In the main vignette we mentioned that an alternative set of nested dichotomies first contrasts full-time work with the other categories, {full-time} vs. {not working, part-time}, and then {not working} vs. {part-time}.
wlf.nested.alt <- nestedLogit(partic ~ hincome + children,
logits(full=dichotomy(nonfulltime=c("not.work", "parttime"), "fulltime"),
part=dichotomy("not.work", "parttime")),
data=Womenlf)
Proceeding in the same way as above, we get predicted logits and standard errors for each of the dichotomies.

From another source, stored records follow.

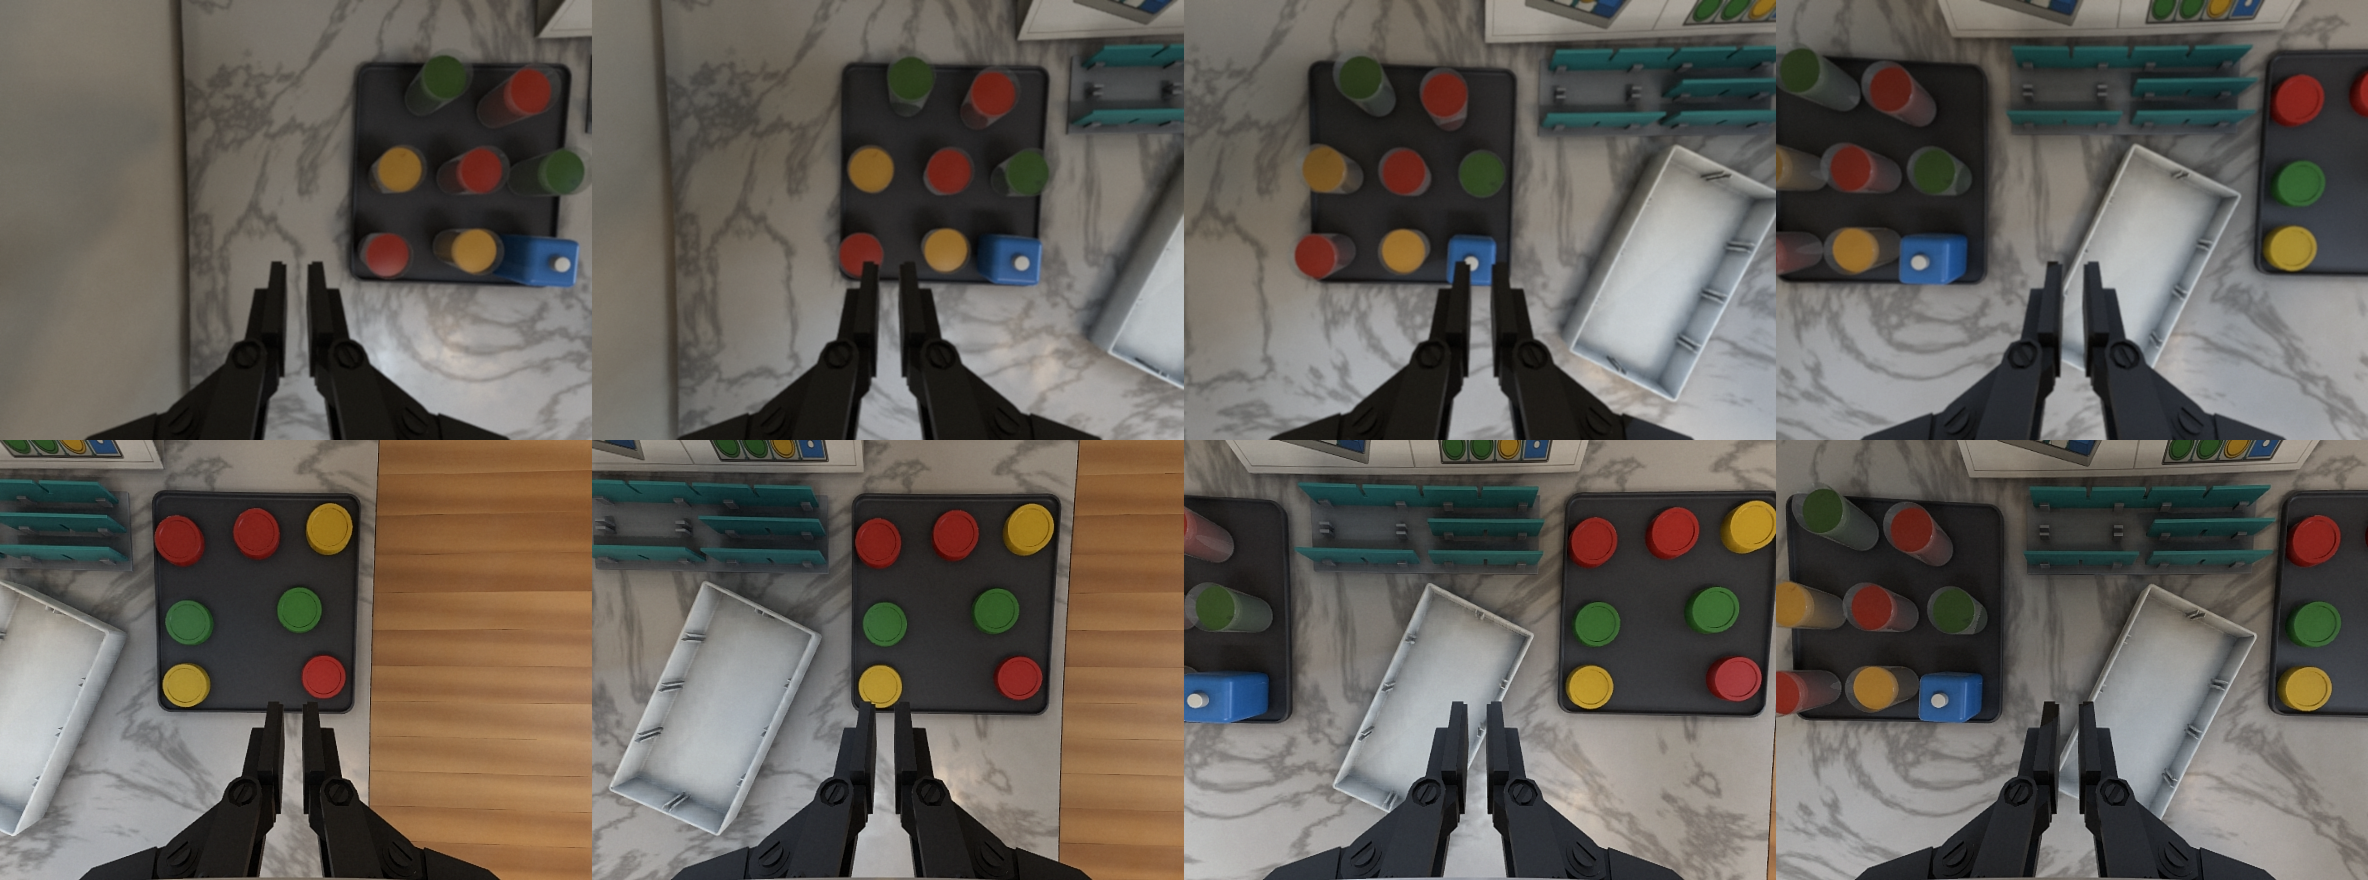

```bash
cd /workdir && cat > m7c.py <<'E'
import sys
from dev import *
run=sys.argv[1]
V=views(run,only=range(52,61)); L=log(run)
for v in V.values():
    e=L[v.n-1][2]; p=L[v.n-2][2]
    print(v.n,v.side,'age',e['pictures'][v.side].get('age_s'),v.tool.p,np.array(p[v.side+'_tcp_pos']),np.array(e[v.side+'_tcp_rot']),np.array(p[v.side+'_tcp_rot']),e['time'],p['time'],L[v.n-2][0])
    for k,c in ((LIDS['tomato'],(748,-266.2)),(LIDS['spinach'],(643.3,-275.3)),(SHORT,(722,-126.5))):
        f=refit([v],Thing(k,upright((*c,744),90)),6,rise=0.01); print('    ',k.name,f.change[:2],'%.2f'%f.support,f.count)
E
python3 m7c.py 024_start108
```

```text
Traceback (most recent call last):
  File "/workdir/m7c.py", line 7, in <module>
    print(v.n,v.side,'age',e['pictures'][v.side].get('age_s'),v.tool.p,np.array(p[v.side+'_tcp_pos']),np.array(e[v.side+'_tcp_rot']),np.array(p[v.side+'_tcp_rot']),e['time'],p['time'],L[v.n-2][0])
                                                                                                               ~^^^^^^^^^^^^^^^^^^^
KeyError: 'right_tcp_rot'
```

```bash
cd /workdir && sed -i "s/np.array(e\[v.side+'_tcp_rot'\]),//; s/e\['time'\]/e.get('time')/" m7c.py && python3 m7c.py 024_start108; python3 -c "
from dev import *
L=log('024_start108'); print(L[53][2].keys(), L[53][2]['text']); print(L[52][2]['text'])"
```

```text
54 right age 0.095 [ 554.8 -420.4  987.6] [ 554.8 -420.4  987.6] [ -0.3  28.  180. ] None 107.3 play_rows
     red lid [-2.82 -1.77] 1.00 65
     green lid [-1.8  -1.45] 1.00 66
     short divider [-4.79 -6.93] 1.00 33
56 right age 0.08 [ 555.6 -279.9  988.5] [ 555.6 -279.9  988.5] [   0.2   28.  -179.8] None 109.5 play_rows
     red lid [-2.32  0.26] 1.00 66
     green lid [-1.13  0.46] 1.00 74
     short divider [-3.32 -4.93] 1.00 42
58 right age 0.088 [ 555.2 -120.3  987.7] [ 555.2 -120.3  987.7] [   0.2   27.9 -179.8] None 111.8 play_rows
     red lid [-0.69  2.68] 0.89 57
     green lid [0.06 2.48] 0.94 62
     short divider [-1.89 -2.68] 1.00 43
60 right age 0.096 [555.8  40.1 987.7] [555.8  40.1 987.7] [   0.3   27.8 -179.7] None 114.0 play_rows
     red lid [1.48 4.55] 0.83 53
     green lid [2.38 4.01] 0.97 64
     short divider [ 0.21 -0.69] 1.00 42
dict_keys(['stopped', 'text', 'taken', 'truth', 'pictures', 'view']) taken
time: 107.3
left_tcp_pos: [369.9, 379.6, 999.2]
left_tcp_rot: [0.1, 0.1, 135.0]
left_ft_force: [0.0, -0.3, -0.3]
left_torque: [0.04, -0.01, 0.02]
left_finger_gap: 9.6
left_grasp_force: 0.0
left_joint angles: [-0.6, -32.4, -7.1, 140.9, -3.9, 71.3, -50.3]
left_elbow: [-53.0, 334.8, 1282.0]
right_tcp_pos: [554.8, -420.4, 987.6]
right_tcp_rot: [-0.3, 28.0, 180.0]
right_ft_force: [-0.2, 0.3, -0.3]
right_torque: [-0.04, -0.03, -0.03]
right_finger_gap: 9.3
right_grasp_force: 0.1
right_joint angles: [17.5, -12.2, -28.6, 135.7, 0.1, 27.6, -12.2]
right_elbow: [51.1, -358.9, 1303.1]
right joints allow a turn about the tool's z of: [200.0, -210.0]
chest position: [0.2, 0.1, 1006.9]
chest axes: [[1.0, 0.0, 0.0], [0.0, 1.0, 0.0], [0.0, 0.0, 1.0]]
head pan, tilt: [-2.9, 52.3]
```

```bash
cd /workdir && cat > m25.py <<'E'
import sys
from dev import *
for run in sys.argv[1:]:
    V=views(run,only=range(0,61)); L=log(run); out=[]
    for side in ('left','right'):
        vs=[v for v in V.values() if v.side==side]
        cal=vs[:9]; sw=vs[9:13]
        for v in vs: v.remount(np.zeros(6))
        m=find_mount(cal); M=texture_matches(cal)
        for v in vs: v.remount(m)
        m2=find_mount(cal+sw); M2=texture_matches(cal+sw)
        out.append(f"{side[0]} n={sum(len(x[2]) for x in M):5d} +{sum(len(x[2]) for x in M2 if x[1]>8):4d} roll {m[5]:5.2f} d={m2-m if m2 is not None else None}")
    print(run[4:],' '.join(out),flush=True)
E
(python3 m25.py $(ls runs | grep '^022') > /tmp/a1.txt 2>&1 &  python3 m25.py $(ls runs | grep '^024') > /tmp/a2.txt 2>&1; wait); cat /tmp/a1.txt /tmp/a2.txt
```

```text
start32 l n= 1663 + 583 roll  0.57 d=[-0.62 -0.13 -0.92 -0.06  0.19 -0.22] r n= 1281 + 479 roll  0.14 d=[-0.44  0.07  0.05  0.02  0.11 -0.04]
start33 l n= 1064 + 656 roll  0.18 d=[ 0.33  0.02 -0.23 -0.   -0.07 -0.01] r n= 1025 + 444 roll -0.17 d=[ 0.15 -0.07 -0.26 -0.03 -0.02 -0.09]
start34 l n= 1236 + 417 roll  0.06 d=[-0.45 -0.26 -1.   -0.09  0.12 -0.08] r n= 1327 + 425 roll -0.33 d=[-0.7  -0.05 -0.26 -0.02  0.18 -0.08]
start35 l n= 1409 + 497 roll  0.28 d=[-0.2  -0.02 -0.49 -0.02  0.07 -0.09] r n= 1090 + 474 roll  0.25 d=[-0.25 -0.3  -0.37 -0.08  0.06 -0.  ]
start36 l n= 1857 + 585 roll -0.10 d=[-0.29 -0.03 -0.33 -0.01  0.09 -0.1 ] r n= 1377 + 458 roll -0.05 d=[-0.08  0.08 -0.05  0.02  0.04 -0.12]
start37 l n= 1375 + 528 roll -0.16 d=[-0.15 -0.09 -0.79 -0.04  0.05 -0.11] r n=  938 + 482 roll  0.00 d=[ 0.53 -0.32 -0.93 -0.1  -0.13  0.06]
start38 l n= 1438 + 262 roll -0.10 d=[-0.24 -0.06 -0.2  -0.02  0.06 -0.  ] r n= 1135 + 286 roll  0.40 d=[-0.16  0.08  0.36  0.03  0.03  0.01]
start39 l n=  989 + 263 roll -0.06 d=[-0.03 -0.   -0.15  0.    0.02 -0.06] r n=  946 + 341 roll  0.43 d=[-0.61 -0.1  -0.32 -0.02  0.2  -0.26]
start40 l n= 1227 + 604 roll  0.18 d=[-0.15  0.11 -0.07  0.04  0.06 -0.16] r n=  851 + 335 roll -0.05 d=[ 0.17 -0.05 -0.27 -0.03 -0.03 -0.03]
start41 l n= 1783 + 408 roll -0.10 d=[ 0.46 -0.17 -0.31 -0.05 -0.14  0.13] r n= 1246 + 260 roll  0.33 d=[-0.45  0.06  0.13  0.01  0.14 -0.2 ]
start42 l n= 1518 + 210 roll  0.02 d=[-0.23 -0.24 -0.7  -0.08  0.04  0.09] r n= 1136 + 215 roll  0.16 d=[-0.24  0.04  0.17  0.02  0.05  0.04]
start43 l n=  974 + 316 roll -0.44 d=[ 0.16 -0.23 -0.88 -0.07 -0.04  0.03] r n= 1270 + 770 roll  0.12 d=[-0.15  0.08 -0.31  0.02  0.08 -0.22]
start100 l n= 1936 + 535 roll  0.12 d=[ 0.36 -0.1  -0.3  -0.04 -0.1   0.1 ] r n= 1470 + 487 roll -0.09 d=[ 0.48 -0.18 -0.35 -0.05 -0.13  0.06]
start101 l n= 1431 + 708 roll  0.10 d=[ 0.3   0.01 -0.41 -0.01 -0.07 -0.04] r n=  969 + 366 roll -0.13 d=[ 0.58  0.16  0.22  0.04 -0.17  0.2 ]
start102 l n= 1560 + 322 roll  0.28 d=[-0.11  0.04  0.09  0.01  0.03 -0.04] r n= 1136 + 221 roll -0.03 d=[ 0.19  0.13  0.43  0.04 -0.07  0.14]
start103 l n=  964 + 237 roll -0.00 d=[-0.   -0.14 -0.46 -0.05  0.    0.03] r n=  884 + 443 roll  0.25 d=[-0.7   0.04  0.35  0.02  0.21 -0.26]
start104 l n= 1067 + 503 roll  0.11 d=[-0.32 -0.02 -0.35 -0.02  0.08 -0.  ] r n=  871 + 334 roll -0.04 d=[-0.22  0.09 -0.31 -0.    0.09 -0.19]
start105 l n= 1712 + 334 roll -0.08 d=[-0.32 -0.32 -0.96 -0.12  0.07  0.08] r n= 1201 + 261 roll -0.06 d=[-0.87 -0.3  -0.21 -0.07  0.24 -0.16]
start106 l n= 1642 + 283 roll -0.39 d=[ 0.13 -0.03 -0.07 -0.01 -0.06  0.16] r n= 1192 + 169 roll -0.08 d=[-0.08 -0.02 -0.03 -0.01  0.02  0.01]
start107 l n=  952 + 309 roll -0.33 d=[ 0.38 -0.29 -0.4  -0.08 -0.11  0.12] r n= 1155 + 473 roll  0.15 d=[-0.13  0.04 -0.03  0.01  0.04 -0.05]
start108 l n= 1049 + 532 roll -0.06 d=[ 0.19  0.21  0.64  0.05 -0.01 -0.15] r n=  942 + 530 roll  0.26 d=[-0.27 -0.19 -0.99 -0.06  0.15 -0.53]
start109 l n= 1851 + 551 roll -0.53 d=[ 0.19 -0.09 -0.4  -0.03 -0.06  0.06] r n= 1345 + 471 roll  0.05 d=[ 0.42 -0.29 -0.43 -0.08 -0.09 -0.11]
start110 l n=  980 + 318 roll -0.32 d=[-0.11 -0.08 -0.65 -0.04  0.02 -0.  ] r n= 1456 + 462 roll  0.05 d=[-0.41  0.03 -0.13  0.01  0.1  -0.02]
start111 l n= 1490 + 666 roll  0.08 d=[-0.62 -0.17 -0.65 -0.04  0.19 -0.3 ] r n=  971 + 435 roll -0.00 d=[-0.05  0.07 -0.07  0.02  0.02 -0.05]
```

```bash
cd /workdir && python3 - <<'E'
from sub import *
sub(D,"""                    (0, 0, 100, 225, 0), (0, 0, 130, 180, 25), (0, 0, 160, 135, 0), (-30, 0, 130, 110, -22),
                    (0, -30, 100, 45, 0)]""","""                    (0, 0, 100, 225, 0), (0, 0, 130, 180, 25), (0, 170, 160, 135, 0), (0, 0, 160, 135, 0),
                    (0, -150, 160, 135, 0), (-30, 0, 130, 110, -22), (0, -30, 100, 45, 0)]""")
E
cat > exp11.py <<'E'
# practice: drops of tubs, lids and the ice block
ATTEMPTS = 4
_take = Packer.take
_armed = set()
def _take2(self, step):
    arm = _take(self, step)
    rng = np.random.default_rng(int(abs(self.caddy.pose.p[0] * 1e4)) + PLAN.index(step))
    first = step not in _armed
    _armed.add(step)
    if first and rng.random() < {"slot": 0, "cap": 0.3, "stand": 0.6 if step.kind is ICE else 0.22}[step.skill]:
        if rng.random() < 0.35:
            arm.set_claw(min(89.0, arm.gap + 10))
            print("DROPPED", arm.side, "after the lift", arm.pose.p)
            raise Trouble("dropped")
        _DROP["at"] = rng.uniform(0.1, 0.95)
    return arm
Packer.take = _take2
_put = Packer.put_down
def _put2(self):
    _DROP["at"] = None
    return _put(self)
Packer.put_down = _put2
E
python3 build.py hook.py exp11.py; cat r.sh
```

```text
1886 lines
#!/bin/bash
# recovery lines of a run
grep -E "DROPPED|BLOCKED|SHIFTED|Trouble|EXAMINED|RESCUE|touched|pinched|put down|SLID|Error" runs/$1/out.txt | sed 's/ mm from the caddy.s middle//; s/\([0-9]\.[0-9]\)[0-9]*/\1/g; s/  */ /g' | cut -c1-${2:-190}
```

pred.dichot.alt <- predict(wlf.nested.alt, newdata = new,
model = "dichotomies")
plotlogit.alt <- as.data.frame(pred.dichot.alt, newdata = new)
head(plotlogit.alt)
#> hincome children response logit se.logit
#> 1 0 absent full 1.7696 0.4690
#> 2 5 absent full 1.2762 0.3577
#> 3 10 absent full 0.7827 0.2723
#> 4 15 absent full 0.2893 0.2421
#> 5 20 absent full -0.2042 0.2852
#> 6 25 absent full -0.6976 0.3772
Plotting these as before:
ggplot(plotlogit.alt,
aes(x=hincome, y=logit, color=children)) +
geom_line(linewidth = 2) +
geom_point(size = 1.5, shape = 16, color = "black") +
labs(x="Husband's Income", y= "Log Odds") +
facet_wrap(~ response, labeller = label_both) +
geom_ribbon(aes(ymin=logit - se.logit,
ymax=logit + se.logit,
fill = children), alpha = 0.3) +
geom_textline(aes(label = children),
hjust = -0.01, vjust=-0.5, size=5) +
theme(legend.position = "none")
It’s apparent that the alternative model produces a simpler description of the data: The predictors husband’s income and presence of children affect the decision to work full-time, but not the decision to work part-time among those who aren’t engaged in full-time work. In particular it is clear that neither husband’s income nor having young children has any effect on the decision to work part-time.